= Aldred's Case =

Common law case regarding nuisance

Aldred's Case (1610) 9 Co Rep 57b; (1610) 77 ER 816, [1558–1774] All ER Rep 622, is an English land law and tort law case on nuisance. The case can be seen as the birth of the ordinary man having a cause of action in certain types of environmental law against his immediate neighbour. The case confirmed a legal right to abate relatively extreme noise and smell, provided it cannot be justified as being protected by way of an easement have arisen such as from the passing of time (an easement by prescription) or custom on the piece of land in question.

The judge recited the separate law, in an obiter dictum in an old Latin maxim in the English common law, that there is no right to a view.

William Aldred claimed that Thomas Benton had erected and used a pigsty too close to his house, so that the stench made his own house unbearable to live in, including the "stopping of wholesome air".

==Judgment==
The court ruled that the smell of the sty was enough to deprive Aldred of his property and personal dignity and therefore a violation of his rights and his honour as it was stripped away from him, holding that a man has, "no right to maintain a structure upon his own land, which, by reason of disgusting smells, loud or unusual noises, thick smoke, noxious vapours, the jarring of machinery, or the unwarrantable collection of flies, renders the occupancy of adjoining property dangerous, intolerable, or even uncomfortable to its tenants..."

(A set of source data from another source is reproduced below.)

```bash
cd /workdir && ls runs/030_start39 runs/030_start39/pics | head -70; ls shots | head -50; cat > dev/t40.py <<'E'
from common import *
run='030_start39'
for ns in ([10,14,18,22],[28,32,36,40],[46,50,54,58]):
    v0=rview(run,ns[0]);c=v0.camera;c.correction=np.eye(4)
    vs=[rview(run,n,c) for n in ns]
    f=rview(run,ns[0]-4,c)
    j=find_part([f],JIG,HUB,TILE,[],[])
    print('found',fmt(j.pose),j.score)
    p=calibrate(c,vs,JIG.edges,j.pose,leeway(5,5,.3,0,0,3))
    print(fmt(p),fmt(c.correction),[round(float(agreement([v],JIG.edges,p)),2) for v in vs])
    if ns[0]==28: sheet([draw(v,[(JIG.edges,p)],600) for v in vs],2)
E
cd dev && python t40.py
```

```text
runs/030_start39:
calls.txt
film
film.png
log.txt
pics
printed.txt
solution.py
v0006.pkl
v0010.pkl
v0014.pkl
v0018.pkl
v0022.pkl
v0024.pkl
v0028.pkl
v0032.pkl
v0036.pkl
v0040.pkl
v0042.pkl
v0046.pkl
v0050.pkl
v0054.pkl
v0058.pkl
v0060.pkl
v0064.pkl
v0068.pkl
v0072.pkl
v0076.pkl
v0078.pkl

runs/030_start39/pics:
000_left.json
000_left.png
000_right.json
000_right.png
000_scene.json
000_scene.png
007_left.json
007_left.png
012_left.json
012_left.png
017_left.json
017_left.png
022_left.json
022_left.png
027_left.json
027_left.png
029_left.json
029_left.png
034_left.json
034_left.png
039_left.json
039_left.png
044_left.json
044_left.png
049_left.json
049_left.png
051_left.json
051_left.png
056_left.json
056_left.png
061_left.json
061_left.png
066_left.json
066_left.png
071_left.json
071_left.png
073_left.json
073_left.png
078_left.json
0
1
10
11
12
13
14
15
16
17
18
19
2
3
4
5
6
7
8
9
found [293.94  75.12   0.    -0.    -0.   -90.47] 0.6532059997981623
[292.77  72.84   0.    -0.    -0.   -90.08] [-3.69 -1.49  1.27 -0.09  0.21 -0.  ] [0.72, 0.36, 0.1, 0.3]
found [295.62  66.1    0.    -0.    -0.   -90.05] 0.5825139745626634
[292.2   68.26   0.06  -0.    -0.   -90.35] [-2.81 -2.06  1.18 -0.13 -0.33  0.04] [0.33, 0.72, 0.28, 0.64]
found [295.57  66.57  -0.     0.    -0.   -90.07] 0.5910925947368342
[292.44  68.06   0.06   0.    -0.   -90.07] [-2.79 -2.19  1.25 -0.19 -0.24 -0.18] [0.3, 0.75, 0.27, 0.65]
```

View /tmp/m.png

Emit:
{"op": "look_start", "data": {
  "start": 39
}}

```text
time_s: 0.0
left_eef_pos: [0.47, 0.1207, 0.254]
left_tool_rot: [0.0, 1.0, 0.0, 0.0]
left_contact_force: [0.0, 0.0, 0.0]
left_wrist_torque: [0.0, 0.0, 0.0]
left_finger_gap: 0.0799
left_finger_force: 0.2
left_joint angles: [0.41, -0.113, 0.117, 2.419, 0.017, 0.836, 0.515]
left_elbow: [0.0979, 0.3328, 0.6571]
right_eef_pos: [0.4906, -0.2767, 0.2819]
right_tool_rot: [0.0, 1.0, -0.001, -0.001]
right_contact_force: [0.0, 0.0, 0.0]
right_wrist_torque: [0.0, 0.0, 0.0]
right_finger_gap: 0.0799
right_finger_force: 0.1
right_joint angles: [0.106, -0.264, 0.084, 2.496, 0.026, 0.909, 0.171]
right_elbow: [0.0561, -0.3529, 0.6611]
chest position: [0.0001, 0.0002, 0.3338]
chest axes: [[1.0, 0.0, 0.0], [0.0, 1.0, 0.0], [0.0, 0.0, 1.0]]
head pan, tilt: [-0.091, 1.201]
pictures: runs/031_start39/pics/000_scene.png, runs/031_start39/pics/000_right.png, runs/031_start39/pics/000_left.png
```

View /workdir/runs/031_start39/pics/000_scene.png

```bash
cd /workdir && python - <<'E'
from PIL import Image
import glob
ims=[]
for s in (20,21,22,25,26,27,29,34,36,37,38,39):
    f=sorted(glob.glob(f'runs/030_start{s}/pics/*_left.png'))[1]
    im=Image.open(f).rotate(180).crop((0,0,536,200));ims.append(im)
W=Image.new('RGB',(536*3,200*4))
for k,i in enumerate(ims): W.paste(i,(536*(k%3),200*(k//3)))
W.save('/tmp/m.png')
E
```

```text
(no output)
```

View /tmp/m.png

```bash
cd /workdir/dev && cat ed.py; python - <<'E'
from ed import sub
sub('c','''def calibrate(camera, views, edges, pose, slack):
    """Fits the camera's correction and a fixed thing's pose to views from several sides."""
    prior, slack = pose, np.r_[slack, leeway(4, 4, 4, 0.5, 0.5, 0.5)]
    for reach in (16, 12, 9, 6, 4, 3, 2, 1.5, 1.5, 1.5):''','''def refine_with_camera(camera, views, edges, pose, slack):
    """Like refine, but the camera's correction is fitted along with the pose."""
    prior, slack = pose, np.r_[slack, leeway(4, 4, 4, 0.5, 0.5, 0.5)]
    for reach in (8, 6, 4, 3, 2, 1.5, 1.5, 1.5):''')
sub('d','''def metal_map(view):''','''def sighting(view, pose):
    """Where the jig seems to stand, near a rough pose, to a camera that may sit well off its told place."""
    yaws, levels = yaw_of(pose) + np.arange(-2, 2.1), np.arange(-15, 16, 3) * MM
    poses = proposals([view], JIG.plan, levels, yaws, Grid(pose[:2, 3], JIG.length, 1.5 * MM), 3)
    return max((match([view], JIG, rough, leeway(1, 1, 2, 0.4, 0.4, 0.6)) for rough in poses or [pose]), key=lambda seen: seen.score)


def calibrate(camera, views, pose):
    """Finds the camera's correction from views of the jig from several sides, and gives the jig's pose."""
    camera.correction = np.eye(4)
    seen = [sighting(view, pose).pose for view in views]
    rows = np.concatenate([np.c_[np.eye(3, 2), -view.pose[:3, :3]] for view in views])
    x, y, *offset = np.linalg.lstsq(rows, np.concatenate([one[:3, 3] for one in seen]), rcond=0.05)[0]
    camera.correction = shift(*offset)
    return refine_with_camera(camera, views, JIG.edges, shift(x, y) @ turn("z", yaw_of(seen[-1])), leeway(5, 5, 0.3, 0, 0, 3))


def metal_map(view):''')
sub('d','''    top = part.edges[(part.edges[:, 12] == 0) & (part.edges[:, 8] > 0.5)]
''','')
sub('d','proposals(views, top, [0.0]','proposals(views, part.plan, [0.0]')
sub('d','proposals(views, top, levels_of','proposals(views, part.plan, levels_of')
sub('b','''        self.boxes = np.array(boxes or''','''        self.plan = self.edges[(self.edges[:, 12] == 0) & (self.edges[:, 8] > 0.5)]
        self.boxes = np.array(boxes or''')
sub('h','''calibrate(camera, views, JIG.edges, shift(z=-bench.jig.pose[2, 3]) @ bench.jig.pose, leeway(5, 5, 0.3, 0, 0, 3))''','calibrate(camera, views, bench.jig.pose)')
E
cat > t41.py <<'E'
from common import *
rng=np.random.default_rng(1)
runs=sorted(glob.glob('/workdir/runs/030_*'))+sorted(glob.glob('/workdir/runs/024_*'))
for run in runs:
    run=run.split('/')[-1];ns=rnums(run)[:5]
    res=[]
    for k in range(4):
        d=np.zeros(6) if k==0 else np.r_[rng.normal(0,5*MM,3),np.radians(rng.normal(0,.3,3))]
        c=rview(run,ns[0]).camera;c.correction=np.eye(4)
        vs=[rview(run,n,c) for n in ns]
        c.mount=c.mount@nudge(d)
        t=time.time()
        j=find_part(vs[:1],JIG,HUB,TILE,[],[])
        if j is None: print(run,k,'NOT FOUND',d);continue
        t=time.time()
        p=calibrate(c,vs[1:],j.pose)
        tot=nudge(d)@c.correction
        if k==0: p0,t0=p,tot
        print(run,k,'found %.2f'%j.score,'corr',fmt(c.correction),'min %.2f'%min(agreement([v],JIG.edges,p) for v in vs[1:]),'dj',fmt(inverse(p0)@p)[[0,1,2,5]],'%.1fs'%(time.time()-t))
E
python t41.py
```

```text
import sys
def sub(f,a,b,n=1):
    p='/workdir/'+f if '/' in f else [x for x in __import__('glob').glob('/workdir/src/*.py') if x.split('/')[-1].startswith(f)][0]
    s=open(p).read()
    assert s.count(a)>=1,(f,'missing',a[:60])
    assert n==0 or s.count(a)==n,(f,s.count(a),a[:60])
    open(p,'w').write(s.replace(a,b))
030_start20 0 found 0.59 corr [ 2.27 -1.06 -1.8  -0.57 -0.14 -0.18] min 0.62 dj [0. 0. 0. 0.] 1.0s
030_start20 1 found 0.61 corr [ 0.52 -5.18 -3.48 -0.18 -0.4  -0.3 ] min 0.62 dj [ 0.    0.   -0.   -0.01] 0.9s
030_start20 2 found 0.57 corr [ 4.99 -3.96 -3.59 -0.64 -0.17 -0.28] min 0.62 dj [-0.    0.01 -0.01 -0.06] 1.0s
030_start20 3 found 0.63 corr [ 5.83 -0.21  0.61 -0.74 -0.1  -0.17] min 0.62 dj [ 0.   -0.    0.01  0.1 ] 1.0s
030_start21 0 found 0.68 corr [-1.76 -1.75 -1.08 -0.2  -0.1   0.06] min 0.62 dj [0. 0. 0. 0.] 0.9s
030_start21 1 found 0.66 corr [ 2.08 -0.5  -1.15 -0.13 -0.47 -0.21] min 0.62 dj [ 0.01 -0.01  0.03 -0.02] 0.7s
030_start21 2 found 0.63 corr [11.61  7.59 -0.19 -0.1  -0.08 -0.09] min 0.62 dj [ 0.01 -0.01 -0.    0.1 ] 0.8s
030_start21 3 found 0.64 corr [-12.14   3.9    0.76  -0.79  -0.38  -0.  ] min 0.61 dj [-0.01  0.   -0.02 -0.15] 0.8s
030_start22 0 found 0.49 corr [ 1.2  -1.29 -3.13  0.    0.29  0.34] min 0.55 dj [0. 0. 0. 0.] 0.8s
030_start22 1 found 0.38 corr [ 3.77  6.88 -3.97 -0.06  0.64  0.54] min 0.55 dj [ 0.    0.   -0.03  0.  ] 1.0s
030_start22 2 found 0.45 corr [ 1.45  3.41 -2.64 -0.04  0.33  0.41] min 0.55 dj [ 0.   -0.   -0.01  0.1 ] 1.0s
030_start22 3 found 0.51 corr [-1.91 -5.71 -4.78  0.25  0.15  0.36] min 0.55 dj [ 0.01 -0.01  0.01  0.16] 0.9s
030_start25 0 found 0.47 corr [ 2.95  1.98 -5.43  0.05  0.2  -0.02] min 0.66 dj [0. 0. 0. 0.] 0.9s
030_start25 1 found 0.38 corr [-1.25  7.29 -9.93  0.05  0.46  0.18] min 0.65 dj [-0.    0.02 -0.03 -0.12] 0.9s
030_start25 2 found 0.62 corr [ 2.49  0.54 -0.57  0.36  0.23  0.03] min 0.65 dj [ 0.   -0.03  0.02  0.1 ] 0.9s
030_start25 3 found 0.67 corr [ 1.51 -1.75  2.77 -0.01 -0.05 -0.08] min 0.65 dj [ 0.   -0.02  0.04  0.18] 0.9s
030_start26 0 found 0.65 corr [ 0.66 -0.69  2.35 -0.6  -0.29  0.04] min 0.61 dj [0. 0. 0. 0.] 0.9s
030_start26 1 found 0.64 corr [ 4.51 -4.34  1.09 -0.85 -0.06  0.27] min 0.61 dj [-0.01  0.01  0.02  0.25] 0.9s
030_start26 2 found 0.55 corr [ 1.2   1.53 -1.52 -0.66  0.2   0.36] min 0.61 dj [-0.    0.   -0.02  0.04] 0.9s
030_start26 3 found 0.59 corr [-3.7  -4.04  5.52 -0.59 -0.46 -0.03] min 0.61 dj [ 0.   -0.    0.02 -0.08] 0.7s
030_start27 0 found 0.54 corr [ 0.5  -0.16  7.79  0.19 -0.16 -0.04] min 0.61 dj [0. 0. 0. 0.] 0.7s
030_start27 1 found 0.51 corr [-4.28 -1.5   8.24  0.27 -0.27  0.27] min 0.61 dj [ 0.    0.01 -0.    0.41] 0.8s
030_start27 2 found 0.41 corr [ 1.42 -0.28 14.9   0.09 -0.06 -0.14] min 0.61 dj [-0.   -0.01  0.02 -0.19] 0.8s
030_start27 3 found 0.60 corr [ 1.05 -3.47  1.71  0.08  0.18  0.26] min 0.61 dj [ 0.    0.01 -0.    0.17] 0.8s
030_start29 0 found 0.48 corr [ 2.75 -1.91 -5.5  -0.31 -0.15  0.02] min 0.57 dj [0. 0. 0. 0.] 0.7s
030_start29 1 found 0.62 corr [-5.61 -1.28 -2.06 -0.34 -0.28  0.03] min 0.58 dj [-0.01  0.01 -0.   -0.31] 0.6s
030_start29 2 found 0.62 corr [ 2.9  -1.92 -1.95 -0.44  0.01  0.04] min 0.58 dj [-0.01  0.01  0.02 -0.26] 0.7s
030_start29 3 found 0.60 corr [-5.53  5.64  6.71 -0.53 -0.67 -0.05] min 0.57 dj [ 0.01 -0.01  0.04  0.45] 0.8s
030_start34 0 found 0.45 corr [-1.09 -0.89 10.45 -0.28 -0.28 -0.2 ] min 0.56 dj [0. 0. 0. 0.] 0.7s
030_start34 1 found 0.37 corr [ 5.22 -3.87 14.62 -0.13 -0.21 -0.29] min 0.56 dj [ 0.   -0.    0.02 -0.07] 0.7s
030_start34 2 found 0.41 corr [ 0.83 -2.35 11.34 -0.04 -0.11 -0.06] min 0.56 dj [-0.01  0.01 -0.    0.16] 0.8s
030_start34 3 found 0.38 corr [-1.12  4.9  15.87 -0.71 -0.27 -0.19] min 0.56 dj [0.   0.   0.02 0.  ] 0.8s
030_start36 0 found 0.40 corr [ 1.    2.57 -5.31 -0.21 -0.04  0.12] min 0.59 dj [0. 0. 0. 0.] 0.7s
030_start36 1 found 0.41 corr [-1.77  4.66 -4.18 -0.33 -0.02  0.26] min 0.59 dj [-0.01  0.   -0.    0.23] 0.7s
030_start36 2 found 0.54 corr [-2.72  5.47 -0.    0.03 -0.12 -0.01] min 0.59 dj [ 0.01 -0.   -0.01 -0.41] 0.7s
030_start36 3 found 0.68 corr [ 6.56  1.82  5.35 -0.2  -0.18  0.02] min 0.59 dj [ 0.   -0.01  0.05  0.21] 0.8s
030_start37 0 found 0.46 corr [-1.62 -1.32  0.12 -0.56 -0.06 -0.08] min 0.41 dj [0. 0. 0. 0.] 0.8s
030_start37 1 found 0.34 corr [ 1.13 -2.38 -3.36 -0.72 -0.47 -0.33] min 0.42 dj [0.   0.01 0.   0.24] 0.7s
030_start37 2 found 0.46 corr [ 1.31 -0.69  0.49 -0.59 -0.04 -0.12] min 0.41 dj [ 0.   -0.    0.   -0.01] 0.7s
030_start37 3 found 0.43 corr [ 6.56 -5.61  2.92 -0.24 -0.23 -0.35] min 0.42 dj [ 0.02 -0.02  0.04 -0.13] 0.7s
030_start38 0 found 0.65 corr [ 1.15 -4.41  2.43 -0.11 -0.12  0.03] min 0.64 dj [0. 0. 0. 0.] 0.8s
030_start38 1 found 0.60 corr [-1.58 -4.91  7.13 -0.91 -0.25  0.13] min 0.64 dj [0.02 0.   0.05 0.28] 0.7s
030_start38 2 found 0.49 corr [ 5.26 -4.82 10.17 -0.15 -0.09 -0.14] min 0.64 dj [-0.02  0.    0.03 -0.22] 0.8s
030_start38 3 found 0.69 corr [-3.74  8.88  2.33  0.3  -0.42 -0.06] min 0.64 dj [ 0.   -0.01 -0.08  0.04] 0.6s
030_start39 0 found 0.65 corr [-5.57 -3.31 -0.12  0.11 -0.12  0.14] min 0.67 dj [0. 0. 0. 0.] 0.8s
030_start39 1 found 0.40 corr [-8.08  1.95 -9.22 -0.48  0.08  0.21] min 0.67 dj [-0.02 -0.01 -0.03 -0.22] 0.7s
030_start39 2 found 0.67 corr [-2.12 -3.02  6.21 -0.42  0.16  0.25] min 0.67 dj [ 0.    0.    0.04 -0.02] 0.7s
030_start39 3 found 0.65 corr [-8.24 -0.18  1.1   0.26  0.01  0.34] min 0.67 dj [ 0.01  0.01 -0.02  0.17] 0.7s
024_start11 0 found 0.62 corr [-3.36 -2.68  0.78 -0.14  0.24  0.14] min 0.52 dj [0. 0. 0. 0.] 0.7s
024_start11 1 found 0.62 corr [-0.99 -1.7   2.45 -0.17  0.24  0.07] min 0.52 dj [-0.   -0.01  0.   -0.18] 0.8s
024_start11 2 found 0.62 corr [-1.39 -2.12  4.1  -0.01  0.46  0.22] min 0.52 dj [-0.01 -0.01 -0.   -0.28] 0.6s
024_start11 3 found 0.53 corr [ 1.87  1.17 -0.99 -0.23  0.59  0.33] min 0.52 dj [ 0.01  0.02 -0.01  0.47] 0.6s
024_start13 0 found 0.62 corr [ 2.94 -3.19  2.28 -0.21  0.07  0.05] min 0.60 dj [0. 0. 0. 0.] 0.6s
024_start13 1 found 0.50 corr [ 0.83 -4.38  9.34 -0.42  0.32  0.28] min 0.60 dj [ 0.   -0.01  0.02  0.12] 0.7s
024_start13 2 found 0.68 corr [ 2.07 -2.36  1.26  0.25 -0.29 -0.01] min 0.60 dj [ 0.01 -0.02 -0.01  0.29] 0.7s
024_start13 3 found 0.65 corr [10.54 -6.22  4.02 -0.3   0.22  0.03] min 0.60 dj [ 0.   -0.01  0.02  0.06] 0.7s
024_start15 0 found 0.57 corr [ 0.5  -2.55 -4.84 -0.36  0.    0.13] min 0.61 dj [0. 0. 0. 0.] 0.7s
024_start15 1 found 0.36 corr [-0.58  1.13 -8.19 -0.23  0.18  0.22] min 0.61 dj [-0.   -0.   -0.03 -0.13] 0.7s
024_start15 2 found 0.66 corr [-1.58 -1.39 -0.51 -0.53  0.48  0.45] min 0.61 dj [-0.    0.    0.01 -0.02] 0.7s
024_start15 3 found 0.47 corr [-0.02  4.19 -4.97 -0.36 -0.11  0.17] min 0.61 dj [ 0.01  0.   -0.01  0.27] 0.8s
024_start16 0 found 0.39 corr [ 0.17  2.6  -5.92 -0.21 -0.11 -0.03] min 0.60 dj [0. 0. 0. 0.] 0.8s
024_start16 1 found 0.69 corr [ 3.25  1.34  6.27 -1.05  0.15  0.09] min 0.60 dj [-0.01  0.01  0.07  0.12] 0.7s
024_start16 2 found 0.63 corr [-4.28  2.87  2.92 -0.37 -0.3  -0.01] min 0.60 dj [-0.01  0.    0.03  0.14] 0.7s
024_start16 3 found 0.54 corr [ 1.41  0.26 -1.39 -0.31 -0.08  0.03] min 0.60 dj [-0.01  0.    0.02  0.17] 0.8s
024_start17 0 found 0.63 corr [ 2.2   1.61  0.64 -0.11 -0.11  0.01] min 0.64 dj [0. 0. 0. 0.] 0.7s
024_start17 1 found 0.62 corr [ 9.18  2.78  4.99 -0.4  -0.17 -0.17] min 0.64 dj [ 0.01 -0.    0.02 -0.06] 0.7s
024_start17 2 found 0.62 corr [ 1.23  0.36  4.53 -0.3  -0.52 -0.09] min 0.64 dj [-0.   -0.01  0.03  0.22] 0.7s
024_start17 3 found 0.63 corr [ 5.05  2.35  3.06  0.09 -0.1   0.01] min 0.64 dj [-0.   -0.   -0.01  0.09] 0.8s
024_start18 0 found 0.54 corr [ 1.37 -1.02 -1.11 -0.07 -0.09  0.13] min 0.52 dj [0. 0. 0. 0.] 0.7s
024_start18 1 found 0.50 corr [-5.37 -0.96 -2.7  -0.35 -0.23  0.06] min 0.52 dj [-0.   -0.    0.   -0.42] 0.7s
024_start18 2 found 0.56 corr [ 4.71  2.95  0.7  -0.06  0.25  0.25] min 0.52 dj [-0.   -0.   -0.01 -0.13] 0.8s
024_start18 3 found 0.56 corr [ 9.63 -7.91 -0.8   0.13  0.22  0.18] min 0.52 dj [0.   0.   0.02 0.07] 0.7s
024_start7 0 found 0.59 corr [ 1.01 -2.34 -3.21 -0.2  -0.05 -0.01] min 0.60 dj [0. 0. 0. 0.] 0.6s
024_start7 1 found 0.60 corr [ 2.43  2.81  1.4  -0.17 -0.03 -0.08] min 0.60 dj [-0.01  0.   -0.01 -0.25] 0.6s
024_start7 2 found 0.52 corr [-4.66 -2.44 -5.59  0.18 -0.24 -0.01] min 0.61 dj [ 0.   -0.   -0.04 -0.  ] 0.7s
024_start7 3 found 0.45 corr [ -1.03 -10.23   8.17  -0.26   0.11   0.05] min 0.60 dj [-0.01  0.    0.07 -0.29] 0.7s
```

The court also held the following.

By force of which custom he justified the stopping [blocking] of the said windows; and upon that the plaintiff demurred in law; and it was adjudged by Sir Christopher Wray, Chief Justice, and the whole Court of King's Bench, that the bar was insufficient in law to bar the plaintiff of his actions, for two reasons:
1. When a man has a lawful easement or profit, by prescription from time whereof, etc another [has a] custom, which is also from time whereof, etc [one] cannot take it away, for the one custom is as ancient as the other: as if one has a way over the land of A. to his freehold by prescription from time whereof etc A. cannot allege a prescription or custom to stop the said way.
2. It may be, that before time of memory the owner of the said piece of land has granted to the owner of the said house to have the said windows, without any stopping of them, and so the prescription may have a lawful beginning: and Wray, Chief Justice, then said, that for stopping as well of the wholesome [healthy] air as of light, an action lies, and damages shall be recovered for them, for both are necessary, for it is said, et vescitur aura ætherea; and the said words horrida tenebritate, etc are significant, and imply the benefit of the light.
 But he said, that for prospect [a view and similar], which is a matter only of delight, and not of necessity, no action lies for stopping thereof, and yet it is a great commendation of a house if it has a long and large prospect, unde dicitur, laudaturque domus longos qui prospicit agros. But the law does not give an action for such things of delight.